Now, as luck would have it, my desire to be creative meant taking an unoriginal problem and being original in response, every single day. A peek at this unknown filled me with dread – how to walk a path when you’ve forgotten how to move your limbs?

It is rare, but sometimes, life slaps you across the face, simultaneously showing you your privilege and teaching you a lesson. My metaphorical dilemma turned out to be my ex’s father’s literal, physical disability. He is a frail man in his late 50s, always seated and stationary, owed to his affliction with Parkinson’s. He has a pacemaker with leads coming visibly out of his chest, going all the way up and behind his ear, finally re-entering the skull. These leads connected directly to the brain help reduce the intensity of his tremors (Deep brain stimulation). I distinctly remember how his face was always frozen in time, and how his words were formless mumbles that only his family could discern. He was a man trapped in his own body that was slowly forgetting how to function.

Still, by all accounts, he is a hilarious and jolly individual, seemingly unphased by his condition. Even though he needed assistance with most activities, he fiercely guarded the ones he could manage by himself. Walking was one of them.

He couldn’t will his legs to move, so when he wanted to walk, he would lean forward until he was on the verge of tipping over. When he felt he’d lost all control and is falling this time for sure – one of his legs would drag out ahead, through sheer instinct, to keep the balance. He’d push off of that leg and drag the other one forward: a step. On some lucky days, the momentum activated his muscle memory but when it did not, ‘rinse and repeat’.

This was a man with no room for distractions like the destination. For him, the only reality was the step; the destination acted solely as a compass. He couldn’t afford to be concerned with the how, that was a privilege reserved for those with a choice.
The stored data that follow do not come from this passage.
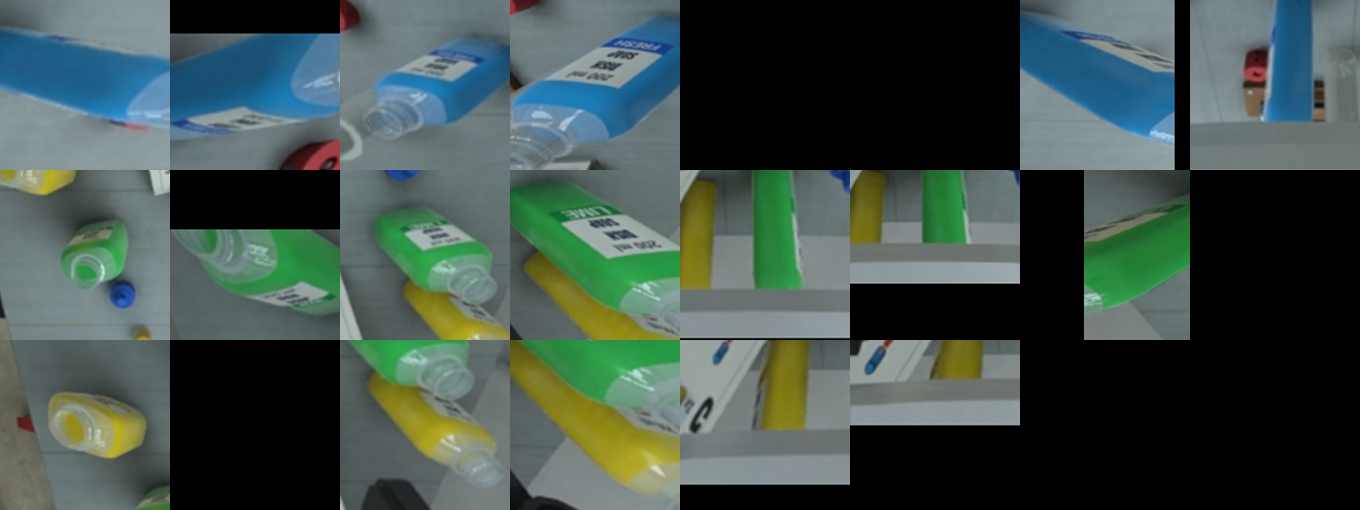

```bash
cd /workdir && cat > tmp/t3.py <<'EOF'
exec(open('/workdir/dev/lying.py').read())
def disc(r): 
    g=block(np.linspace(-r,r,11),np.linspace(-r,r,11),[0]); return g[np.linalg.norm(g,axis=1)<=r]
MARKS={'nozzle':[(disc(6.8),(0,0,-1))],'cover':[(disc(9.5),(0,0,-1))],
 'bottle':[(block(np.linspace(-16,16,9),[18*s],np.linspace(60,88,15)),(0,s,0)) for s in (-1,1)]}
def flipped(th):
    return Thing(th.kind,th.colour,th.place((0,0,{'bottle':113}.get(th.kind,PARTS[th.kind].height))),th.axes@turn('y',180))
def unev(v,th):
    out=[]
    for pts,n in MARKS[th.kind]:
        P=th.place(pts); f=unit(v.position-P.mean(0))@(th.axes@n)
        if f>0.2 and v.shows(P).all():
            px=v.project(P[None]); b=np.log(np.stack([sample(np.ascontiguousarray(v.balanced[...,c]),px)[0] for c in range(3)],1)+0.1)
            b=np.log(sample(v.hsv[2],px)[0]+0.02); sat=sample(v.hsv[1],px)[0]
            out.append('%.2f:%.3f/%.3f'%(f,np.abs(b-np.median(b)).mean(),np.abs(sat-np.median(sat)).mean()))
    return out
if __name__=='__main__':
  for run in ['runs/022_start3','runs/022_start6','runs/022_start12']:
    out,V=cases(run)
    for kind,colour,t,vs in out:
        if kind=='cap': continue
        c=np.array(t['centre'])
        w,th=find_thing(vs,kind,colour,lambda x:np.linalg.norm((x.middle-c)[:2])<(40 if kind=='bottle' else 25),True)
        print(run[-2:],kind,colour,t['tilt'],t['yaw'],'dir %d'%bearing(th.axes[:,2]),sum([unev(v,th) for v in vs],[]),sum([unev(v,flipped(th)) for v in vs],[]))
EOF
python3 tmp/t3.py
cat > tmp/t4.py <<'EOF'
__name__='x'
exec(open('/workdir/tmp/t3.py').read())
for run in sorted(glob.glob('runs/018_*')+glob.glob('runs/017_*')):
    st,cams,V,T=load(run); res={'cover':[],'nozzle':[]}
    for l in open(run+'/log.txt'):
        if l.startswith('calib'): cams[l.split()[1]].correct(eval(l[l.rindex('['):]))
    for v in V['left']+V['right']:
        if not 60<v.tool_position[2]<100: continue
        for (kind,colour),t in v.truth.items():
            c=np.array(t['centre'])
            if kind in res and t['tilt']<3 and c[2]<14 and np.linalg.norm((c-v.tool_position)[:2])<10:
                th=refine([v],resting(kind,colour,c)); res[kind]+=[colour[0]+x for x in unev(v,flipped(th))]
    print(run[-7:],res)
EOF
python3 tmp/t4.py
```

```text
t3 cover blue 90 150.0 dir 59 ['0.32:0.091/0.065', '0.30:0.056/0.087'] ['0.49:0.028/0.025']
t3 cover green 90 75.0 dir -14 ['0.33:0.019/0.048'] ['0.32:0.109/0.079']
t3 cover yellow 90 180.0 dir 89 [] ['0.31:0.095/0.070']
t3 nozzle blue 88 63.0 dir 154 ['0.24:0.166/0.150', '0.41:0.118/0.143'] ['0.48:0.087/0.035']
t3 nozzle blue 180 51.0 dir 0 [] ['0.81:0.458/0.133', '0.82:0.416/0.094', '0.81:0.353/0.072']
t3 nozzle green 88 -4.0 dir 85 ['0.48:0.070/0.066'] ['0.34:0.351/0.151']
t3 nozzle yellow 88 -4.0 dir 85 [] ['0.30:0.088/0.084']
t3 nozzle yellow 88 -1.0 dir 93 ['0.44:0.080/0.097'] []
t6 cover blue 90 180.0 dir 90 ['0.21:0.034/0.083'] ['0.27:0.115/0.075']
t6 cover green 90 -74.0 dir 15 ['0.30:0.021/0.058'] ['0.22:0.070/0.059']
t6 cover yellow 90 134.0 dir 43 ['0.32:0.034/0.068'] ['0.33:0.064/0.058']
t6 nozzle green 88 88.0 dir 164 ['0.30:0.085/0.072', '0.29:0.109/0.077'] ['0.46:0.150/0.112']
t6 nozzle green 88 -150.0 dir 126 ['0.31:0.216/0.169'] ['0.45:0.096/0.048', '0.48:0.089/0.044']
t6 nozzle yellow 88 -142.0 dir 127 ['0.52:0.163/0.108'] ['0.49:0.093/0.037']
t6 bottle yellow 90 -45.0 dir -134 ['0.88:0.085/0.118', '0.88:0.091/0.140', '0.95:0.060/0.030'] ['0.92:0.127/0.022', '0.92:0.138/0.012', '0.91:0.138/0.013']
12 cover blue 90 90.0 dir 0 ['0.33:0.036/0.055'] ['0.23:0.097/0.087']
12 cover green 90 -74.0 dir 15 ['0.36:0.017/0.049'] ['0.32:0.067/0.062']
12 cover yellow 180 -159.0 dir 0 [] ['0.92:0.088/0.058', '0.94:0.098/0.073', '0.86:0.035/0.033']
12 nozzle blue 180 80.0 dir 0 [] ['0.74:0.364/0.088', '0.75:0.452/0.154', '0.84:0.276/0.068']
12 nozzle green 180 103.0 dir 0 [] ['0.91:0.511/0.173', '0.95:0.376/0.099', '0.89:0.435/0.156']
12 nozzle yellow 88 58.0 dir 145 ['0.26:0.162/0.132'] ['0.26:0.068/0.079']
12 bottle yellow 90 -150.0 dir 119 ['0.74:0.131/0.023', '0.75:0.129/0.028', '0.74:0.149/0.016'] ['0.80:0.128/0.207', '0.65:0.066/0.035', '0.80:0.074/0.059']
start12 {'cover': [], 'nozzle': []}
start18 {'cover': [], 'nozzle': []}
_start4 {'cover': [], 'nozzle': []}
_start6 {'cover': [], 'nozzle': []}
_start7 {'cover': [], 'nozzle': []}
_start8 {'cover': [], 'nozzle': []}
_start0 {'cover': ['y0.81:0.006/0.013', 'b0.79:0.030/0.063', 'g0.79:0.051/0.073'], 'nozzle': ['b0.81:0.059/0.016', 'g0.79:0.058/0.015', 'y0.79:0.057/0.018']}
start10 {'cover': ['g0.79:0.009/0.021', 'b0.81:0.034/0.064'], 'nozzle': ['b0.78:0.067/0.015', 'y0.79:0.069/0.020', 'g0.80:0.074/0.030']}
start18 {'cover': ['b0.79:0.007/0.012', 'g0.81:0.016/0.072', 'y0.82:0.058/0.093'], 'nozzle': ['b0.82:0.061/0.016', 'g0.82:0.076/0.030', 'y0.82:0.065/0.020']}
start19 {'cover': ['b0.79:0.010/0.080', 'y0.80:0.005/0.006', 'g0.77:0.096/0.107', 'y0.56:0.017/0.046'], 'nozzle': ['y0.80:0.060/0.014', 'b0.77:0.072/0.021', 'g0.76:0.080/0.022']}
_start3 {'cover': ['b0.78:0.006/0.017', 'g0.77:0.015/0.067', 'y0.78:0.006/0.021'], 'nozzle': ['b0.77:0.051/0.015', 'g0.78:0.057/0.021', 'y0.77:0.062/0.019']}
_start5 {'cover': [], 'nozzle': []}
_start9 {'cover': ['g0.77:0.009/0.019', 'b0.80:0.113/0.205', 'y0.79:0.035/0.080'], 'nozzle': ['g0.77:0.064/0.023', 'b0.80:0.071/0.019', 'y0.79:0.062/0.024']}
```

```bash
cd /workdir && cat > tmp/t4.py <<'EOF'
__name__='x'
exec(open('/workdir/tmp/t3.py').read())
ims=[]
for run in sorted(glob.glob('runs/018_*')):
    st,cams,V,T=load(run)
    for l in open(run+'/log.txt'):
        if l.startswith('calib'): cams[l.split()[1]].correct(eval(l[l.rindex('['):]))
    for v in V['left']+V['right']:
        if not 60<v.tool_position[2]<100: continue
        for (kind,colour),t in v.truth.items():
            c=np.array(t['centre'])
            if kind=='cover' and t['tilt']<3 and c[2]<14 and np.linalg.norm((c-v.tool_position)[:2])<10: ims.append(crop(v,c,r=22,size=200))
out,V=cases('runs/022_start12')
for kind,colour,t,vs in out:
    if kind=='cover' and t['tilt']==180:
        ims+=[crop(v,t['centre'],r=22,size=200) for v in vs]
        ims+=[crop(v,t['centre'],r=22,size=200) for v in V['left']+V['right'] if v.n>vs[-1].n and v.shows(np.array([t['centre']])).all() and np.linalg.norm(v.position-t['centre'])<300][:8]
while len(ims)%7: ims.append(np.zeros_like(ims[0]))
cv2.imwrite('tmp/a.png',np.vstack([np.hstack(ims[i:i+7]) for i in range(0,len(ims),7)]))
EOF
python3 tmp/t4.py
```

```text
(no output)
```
He leant into the abyss with indefatigable courage because he truly knew the pain of being stagnant.

I learned that the battles you wage against yourself are not quick, open-field, action-packed manoeuvres. They are uneventful, measured and interminable sieges instead. It’s a war of attrition to break through the crenellated walls erected by your self. The siege never ends, there’s always another wall, but the moment this one falls, as the enemy troops retreat, you catch a glimpse of who you are. I learned that in a world eager to entertain, I need to embrace boredom to grow.